= Holocaust Center of Northern California =

Non-profit organization

The Holocaust Center of Northern California (HCNC) is a non-profit organization formed to ensure that the lessons of the Holocaust never be forgotten. HCNC provides services and programs to fulfill its mission of education, research and remembrance.

In 2010, the Holocaust Center of Northern California's collections and programs were relocated to Jewish Family and Children's Services of San Francisco, the Peninsula, Marin, and Sonoma Counties to form the "JFCS Holocaust Center".

== History ==
The Holocaust Center of Northern California, formerly known as The Holocaust Library and Research Center of San Francisco, was established in 1977 in reaction to the opening of a Nazi bookstore in a neighborhood in San Francisco where a large population of Holocaust survivors lived. Enraged, several Holocaust survivors broke into the bookstore and set fire to its inventory. Two individuals – Mr. Morris Weiss and his son Allan Weiss – were arrested.

The Jewish Community Relations Council intervened on behalf of the Weisses who were released. A Committee of Remembrance was formed, composed of Holocaust survivors and refugees, who decided to initiate three projects:

- An annual day of remembrance for Holocaust victims:
The first Yom HaShoah commemoration was held in April 1978
- Establishment of a research library:
The Holocaust Library and Research Center of San Francisco, opened in 1979.
- A lasting memorial in San Francisco:
"Holocaust," which was dedicated in Lincoln Park in November 1984, was created by the sculptor George Segal.

The Holocaust Center of Northern California is in collaboration with the Austrian Holocaust Memorial Service.

The Bay Area Holocaust Oral History Project merged with the HCNC.

==HCNC Programs and Services==
===Education===
HCNC provides educational opportunities to students and educators through its various programs:
- Survivors Speakers Bureau
- Manovill Holocaust History Fellowship
- Day of Learning (annual day-long program of workshops on the Holocaust and genocide)
- Shalhevet (an annual trip to Poland and Israel)
- Morris Weiss scholarship
- Educator workshops
- Educator resource center

HCNC also provides adult education opportunities by sponsoring lectures and film series, and collaborating with other cultural institutions to co-sponsor community performances, exhibits, films, conferences and seminars.

HCNC is a primary sponsor of annual community Yom HaShoah commemorations throughout the Bay Area.

===Tauber Holocaust Library===

HCNC's Laszlo N. Tauber Library and Research includes over 12,000 volumes on the Holocaust and genocide, as well as archives which feature personal papers, government records, rare books, photographs, artifacts and special collections. Special collections include a Historical Pamphlet collection, Periodicals collection, Survivor Testimony collection, and oral history transcripts.

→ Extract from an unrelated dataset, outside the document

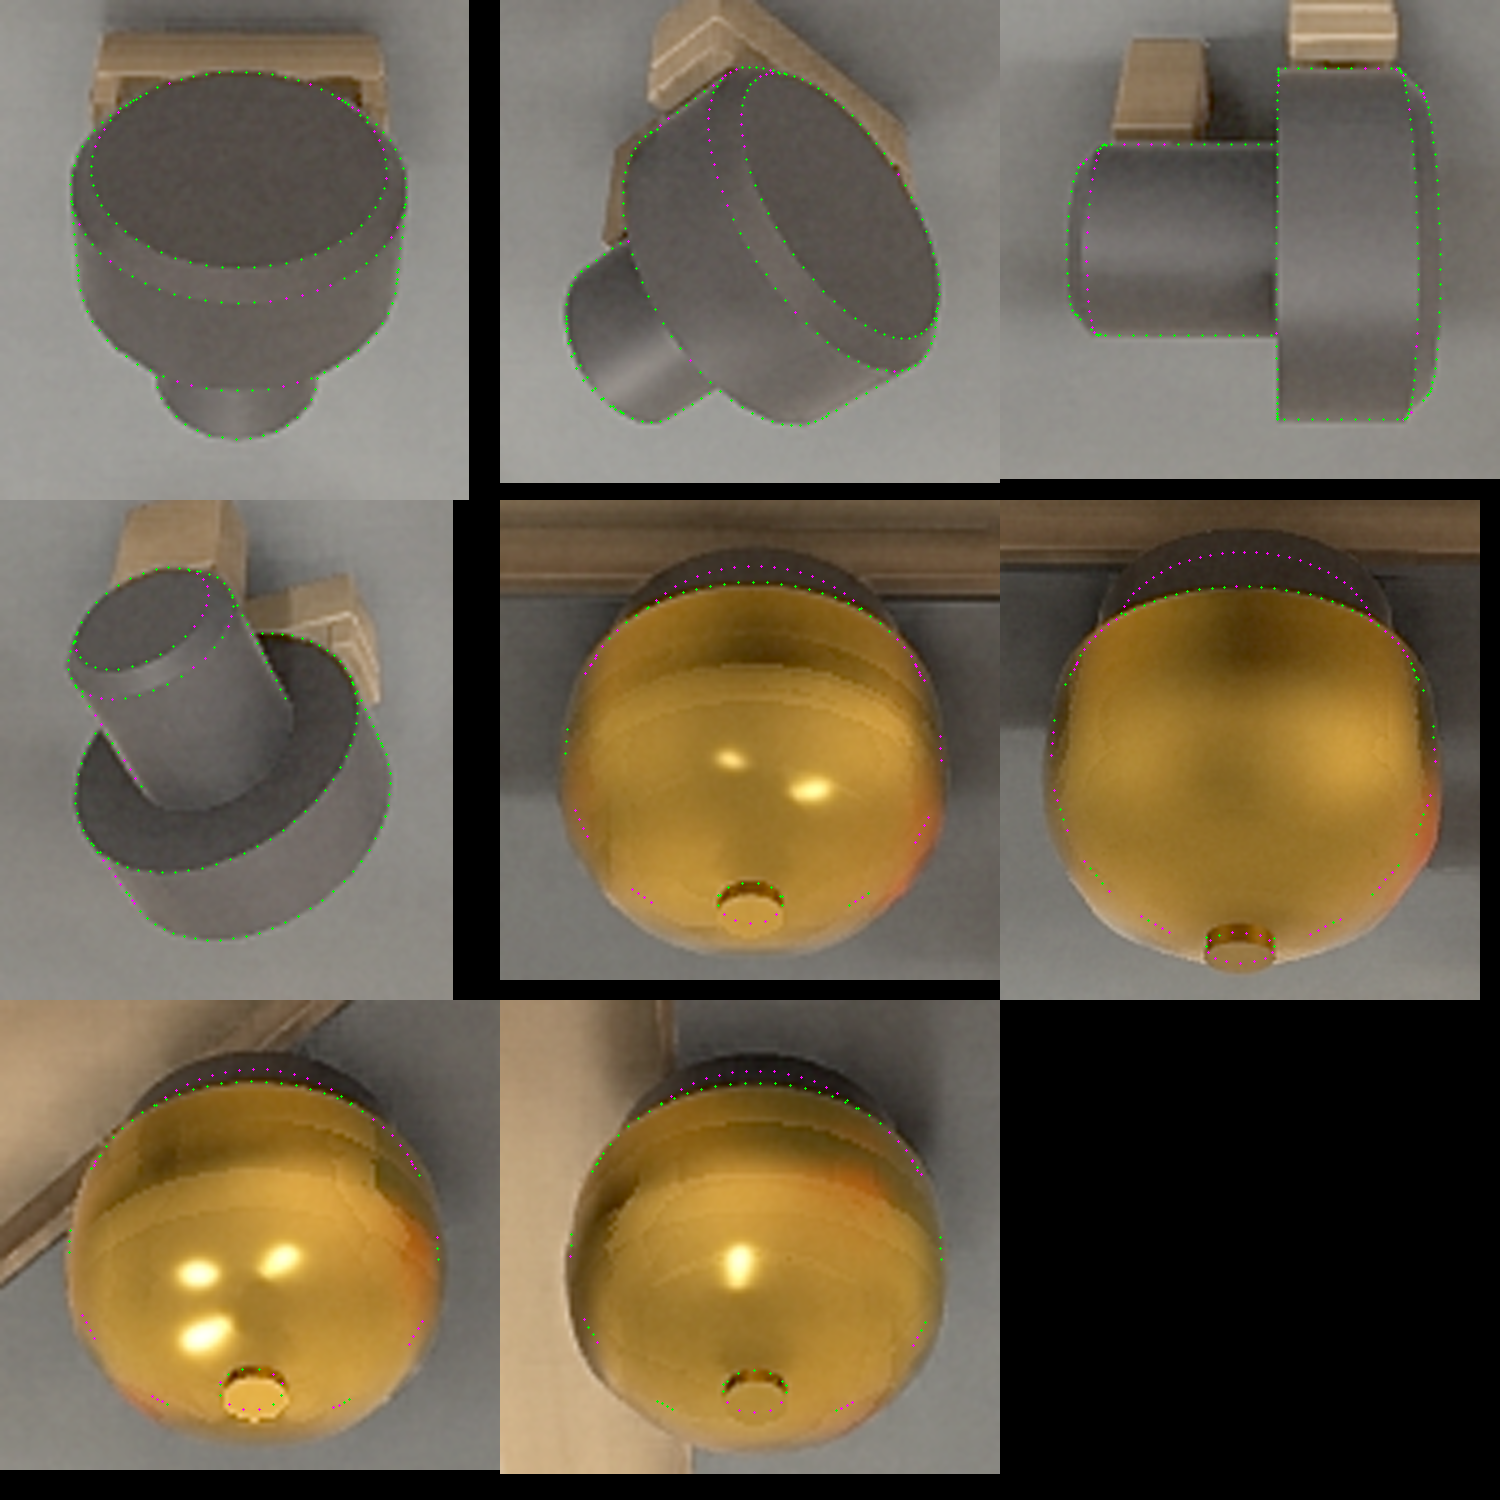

HCNC has one of the largest Yizkor (memorial) book collections in the world, with over 500 rare Yizkor books.

===Oral History Project===
HCNC's Oral History Project records interviews with Holocaust survivors, including refugees, hidden children, and children sent on the Kindertransport, as well as interviews with liberators of concentration camps and witnesses to the events of the Holocaust.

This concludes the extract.